March 1, 2007
Greenspan vs. Bernanke: Hold Your Bets
The former Fed chairman and the current central bank chief might not be as far apart on the state of the economy as investors imagine
It sounded like an economic clash of the titans. In one corner: Former Federal Reserve Chairman Alan "the Maestro" Greenspan, who warned on Feb. 26 that the U.S. economy could stumble into a recession by yearend. And in the other: current Fed chief Ben "the Professor" Bernanke, whose soothing words helped the markets rebound two days later.
Investors might have had ringside seats, but they were also the ones who took a beating. The day of Greenspan's bearish blow stocks couldn't hold their ground, despite the biggest leveraged buyout deal in history—a $31.8 billion bid for Texas power company TXU (TXU). Then on Feb. 27, a 9% plunge in China's stock markets combined with economic worries to deal a one-two punch that sent the Dow Jones industrial average to its biggest point drop since Sept. 17, 2001 (see BusinessWeek.com, 2/28/07, "Stocks' Great Wall of Worry").
Dig a little deeper, though, and there's a different story. While investors may have to get used to possible tension between the present Fed chief's statements and those of his legendary predecessor, they also need to read beyond the headlines. The opinions of Bernanke and Greenspan on the economy probably aren't as different as you think.
More UpbeatFirst, Greenspan hasn't forecast a recession.

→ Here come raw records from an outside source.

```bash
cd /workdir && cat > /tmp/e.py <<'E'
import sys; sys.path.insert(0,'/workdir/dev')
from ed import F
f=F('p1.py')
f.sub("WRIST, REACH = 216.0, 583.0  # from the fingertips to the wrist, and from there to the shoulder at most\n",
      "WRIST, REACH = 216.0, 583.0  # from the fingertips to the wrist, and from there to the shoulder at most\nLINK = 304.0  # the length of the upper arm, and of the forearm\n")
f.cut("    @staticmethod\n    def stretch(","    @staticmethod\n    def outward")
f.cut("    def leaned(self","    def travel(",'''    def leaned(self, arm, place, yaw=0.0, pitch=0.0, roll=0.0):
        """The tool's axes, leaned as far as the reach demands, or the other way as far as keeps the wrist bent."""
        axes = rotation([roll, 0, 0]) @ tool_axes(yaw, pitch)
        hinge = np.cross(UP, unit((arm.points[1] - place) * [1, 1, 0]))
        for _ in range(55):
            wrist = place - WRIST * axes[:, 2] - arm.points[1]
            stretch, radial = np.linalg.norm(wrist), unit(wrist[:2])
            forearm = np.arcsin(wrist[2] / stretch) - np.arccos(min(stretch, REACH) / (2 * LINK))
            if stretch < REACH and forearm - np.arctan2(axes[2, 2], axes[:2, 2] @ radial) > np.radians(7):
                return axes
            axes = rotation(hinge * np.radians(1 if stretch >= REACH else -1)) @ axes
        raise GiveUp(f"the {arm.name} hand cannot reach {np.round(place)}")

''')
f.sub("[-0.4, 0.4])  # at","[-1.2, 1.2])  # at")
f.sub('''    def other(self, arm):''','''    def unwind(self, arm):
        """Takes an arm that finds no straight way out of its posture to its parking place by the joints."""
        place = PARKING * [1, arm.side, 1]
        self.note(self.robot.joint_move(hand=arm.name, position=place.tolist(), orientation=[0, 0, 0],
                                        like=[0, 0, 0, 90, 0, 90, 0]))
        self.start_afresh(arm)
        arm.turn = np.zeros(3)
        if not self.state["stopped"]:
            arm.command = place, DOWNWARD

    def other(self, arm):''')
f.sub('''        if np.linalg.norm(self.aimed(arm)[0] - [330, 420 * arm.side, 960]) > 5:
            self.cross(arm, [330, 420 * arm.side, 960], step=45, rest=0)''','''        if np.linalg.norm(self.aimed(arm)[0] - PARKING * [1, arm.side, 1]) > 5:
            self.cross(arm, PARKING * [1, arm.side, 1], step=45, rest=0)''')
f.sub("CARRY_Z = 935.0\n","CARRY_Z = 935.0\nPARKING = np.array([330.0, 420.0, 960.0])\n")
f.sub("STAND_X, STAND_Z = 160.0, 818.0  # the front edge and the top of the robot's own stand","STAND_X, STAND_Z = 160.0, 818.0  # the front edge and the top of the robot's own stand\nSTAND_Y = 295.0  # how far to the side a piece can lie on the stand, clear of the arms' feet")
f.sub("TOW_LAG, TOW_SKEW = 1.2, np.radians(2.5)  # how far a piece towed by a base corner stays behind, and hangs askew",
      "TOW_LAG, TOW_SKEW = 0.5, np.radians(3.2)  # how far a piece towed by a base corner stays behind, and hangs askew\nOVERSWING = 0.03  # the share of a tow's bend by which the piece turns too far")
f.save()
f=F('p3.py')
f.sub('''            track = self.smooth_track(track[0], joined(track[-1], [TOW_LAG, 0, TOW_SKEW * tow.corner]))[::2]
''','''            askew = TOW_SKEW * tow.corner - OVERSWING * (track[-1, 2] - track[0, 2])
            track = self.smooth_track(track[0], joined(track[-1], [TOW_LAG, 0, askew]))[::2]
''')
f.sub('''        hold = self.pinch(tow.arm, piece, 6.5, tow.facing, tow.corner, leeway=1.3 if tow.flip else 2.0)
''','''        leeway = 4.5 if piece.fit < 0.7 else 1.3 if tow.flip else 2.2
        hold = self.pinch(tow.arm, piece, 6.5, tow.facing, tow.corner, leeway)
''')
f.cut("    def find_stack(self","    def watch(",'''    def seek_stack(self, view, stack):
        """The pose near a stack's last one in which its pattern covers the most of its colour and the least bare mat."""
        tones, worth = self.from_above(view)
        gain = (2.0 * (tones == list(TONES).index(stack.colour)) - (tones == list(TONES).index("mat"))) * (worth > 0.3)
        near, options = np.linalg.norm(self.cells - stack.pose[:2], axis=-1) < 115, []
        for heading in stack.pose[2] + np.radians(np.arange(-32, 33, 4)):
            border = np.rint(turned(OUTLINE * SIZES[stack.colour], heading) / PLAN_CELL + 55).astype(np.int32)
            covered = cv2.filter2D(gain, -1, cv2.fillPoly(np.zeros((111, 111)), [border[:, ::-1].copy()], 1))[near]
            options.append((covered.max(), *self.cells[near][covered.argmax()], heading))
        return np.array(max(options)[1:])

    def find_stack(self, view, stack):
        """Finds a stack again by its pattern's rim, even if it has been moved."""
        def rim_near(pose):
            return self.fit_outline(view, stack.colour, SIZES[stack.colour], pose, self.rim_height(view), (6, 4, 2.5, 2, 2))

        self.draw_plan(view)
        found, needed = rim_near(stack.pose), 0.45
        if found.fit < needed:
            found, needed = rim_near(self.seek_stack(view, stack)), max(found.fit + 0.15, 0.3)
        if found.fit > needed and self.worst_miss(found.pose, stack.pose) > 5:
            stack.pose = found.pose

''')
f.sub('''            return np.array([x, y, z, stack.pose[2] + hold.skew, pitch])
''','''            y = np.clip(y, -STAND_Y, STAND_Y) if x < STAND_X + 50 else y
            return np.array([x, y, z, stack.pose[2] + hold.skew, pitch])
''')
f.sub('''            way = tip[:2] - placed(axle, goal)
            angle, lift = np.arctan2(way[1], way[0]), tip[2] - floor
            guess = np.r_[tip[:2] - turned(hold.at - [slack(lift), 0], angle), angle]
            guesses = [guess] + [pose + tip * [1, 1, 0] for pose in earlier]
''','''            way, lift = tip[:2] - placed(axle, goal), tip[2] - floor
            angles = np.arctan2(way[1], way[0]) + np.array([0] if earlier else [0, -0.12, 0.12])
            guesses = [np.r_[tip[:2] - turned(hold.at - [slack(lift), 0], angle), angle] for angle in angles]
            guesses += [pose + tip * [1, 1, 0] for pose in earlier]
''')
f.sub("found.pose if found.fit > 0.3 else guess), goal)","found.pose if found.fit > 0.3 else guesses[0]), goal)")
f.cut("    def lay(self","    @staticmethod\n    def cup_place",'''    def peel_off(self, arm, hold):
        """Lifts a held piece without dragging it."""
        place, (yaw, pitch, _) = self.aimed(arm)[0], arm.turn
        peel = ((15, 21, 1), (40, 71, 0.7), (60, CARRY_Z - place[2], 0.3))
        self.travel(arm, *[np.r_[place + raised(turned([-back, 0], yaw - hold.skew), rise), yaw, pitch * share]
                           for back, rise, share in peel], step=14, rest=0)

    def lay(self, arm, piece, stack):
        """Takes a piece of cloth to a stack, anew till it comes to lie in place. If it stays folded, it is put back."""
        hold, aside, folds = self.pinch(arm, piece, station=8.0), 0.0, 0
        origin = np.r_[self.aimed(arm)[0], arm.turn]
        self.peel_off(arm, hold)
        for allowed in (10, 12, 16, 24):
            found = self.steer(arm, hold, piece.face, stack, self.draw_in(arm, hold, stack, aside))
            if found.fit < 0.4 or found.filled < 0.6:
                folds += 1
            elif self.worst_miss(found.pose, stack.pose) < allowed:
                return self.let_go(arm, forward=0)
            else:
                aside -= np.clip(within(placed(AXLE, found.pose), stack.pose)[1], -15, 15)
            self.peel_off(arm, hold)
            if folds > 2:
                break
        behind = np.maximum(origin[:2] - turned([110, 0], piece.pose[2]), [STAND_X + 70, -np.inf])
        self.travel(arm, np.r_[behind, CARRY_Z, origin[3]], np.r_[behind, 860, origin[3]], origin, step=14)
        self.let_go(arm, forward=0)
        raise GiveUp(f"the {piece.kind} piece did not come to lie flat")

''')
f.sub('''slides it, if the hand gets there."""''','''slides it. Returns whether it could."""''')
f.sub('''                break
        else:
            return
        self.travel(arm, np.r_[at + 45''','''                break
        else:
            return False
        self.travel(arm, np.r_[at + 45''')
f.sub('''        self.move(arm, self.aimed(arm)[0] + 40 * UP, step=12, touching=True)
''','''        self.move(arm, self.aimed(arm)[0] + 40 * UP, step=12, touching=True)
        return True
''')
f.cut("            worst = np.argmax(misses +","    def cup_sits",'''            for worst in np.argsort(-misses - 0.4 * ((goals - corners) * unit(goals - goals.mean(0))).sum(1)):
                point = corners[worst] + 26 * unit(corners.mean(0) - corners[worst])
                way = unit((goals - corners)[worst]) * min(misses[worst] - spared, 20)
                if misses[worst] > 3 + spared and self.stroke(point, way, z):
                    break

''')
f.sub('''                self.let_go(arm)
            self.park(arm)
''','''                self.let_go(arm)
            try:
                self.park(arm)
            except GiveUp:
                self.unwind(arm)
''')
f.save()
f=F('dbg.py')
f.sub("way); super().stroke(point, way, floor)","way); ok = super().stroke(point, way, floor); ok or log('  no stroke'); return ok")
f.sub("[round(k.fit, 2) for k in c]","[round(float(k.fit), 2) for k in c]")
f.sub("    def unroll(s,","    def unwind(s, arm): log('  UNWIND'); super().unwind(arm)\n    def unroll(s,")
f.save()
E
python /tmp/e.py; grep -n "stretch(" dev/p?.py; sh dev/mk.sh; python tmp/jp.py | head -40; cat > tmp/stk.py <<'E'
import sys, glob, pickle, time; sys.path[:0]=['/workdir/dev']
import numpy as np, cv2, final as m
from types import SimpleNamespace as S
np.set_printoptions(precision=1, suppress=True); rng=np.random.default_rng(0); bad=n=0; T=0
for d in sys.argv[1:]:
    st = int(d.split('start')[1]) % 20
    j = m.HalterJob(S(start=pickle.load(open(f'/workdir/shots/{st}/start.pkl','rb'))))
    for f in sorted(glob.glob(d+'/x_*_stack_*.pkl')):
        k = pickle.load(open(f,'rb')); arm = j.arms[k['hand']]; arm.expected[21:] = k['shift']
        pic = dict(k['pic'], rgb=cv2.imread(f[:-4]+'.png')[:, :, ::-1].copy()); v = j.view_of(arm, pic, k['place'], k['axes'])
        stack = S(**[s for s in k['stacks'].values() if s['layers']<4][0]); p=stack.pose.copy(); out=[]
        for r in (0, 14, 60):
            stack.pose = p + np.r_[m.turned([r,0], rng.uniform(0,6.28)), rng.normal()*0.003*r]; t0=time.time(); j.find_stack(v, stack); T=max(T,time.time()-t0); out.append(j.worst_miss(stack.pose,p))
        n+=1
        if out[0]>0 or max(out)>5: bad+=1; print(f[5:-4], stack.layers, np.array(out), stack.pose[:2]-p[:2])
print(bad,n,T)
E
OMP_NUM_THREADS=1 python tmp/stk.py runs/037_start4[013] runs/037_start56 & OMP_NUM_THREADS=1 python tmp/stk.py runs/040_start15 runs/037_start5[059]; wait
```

What he did Feb. 26 was respond to a question by saying it was "possible" the U.S. economy would go into recession in the second half of 2007. The retired Fed boss also indicated it would be "very precarious" to try to predict so far into the future, and noted that most economists don't forecast a recession. Still, he declined to rule one out.
On March 1, Greenspan clarified his outlook further. "By the end of the year, there is the possibility, but not the probability of the U.S. moving into recession," Greenspan told an audience in Tokyo, according to a Bloomberg report. This wasn’t exactly the gloom and doom implied by press reports earlier in the week.
Bernanke's statements don't necessarily contradict his predecessor's position. On Feb. 28, Bernanke told the House Budget Committee he could see no single factor that caused the market's pullback a day earlier. However the slump didn't change policymakers' overall view of an economy with "moderate growth going forward," the Fed chief said (see BusinessWeek.com, 3/1/07, "Testimony of Fed Chairman Ben S. Bernanke").
In other words, short-term traders probably took Greenspan's comments out of context. "I would be surprised if there was a significant difference in opinion on the likely path of the economy between Bernanke and Greenspan," says Conrad DeQuadros, senior economist at Bear Stearns (BSC), noting that Greenspan's other recent comments have actually been more upbeat, not less, than Bernanke's. "If you were to ask any economist if there was a possibility of recession, they're going to say yes."
Hogging the Spotlight?That's because the probability of a recession is never zero. In other words, the market may have been reacting to Greenspan's comments in the manner of Jim Carrey's goofy protagonist in 1994 movie Dumb & Dumber. Told the odds he will end up with actress Lauren Holly's character are one-in-a-million, Carrey lights up: "So you're saying there's a chance!"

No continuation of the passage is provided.